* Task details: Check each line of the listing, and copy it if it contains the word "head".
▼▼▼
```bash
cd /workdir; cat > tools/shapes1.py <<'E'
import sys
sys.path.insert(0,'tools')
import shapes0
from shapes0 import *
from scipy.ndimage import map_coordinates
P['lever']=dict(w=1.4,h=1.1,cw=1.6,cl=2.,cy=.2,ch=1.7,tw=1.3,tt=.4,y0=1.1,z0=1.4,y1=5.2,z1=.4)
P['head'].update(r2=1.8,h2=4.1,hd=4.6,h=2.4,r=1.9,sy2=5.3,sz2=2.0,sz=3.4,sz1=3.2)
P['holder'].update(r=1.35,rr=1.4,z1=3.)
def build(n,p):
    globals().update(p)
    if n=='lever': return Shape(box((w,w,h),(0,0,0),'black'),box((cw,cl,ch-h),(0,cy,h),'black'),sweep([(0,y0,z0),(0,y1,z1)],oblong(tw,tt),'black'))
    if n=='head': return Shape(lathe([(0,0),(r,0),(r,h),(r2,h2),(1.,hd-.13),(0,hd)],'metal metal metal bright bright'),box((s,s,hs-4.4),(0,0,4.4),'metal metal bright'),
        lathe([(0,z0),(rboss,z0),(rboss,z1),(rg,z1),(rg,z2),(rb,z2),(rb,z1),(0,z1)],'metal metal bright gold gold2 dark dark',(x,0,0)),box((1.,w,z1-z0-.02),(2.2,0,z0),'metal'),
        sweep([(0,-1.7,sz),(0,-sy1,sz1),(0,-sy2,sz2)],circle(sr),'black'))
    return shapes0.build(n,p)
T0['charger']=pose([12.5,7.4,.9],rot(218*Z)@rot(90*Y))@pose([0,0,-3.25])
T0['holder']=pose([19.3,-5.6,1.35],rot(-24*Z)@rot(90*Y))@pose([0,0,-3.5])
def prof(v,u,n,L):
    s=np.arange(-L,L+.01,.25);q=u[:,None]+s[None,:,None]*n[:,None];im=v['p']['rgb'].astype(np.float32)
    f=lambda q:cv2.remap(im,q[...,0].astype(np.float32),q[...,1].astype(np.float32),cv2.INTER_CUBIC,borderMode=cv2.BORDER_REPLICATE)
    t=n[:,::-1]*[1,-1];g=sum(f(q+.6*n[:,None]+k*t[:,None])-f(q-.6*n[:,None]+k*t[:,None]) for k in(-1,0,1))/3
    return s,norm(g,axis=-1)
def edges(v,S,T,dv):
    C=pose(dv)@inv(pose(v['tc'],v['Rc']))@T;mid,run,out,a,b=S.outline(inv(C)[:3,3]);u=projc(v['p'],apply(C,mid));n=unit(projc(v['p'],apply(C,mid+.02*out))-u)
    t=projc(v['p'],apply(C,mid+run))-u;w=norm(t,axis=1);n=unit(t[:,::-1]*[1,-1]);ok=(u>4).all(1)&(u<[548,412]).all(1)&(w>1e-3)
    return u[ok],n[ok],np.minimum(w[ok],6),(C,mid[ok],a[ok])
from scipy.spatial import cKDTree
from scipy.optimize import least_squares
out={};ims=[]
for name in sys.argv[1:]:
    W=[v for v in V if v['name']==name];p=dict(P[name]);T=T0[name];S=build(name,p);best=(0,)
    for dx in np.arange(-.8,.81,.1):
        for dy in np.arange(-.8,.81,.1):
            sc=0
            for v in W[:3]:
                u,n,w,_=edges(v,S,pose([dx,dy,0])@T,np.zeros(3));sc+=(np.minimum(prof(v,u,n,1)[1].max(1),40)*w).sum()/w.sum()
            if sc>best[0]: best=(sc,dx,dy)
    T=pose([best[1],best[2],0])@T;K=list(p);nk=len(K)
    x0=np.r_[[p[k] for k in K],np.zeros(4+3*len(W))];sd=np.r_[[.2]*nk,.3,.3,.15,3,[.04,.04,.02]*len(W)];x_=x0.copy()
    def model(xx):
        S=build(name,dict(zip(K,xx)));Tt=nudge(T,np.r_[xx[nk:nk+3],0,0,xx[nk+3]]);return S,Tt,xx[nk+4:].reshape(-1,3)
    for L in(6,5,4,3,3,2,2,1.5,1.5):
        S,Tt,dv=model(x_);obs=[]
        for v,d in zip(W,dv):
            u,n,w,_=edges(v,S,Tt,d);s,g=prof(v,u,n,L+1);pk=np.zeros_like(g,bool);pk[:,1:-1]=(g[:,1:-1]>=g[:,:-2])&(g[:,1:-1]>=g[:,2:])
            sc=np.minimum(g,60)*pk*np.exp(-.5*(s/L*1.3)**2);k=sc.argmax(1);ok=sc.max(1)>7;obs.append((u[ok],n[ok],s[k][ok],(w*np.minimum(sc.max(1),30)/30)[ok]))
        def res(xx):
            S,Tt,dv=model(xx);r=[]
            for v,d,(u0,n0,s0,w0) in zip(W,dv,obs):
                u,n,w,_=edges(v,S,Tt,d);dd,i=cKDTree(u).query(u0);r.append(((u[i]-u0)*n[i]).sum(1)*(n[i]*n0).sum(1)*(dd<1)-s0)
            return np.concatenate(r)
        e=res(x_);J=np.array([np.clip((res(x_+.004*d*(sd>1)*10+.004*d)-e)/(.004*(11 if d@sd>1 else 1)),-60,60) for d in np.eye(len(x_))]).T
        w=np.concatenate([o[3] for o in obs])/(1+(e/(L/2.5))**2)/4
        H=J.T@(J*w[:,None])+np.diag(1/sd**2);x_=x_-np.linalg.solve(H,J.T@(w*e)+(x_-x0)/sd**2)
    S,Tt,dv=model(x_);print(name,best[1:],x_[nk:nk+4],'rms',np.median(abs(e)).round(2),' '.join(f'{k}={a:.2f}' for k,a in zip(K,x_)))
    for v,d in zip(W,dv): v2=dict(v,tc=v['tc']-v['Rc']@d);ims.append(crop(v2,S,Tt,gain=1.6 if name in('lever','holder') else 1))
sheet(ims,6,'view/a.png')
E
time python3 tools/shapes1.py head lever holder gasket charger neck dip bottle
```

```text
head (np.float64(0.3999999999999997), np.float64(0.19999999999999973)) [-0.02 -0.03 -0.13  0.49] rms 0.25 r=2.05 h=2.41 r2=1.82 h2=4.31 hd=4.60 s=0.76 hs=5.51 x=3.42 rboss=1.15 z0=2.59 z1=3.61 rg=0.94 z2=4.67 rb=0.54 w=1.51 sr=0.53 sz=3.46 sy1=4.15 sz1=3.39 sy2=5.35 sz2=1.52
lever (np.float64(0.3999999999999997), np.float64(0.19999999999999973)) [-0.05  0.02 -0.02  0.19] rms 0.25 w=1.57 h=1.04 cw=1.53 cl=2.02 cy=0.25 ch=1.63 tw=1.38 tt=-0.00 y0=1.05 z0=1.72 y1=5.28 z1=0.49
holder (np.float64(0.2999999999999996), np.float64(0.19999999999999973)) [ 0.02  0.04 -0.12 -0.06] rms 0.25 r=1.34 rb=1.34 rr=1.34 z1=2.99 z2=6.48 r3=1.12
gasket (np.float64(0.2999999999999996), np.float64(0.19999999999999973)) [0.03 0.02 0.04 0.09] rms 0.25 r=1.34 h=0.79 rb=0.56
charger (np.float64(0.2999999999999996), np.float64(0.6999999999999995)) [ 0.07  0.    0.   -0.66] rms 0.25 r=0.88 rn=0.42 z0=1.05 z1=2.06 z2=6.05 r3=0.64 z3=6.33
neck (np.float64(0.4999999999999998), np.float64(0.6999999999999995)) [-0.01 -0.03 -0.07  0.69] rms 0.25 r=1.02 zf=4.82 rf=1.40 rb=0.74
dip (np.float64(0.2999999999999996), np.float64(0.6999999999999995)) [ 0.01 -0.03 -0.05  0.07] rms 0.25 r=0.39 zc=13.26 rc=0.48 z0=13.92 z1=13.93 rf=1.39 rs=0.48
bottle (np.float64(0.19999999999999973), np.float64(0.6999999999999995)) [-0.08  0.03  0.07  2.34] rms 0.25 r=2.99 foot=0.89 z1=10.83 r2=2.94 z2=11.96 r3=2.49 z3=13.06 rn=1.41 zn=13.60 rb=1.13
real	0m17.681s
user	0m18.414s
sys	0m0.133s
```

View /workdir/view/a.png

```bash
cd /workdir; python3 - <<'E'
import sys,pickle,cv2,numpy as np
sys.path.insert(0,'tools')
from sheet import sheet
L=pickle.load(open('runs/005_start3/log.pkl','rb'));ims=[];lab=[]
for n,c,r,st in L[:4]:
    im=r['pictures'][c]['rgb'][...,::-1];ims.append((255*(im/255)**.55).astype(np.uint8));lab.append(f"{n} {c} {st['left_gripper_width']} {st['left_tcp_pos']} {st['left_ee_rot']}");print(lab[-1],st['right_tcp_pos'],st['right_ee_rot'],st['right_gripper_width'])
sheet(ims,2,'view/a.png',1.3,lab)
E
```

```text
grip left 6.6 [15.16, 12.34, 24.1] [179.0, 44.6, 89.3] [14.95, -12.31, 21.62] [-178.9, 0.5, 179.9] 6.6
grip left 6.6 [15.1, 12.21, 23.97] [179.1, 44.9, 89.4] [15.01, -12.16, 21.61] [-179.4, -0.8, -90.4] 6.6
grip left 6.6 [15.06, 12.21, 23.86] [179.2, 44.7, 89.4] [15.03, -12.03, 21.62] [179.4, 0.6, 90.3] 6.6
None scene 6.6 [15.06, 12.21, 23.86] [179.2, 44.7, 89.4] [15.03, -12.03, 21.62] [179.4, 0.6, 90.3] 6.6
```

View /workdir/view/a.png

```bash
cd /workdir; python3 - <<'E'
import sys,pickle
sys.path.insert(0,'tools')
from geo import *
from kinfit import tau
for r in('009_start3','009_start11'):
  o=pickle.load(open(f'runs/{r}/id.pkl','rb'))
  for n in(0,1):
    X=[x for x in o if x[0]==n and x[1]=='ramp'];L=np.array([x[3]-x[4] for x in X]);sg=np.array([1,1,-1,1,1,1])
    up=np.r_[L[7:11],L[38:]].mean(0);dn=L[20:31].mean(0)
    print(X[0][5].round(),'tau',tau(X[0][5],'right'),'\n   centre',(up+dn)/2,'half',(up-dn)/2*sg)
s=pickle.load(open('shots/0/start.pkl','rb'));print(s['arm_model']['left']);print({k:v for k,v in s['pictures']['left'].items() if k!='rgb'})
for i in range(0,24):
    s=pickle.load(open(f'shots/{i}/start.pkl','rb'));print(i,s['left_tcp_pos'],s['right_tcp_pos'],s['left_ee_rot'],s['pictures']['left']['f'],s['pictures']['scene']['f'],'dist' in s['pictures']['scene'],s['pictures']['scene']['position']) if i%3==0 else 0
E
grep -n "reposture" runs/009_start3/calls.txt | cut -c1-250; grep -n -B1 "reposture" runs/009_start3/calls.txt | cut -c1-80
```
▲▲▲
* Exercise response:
P['head'].update(r2=1.8,h2=4.1,hd=4.6,h=2.4,r=1.9,sy2=5.3,sz2=2.0,sz=3.4,sz1=3.2)
    if n=='head': return Shape(lathe([(0,0),(r,0),(r,h),(r2,h2),(1.,hd-.13),(0,hd)],'metal metal metal bright bright'),box((s,s,hs-4.4),(0,0,4.4),'metal metal bright'),
time python3 tools/shapes1.py head lever holder gasket charger neck dip bottle
head (np.float64(0.3999999999999997), np.float64(0.19999999999999973)) [-0.02 -0.03 -0.13  0.49] rms 0.25 r=2.05 h=2.41 r2=1.82 h2=4.31 hd=4.60 s=0.76 hs=5.51 x=3.42 rboss=1.15 z0=2.59 z1=3.61 rg=0.94 z2=4.67 rb=0.54 w=1.51 sr=0.53 sz=3.46 sy1=4.15 sz1=3.39 sy2=5.35 sz2=1.52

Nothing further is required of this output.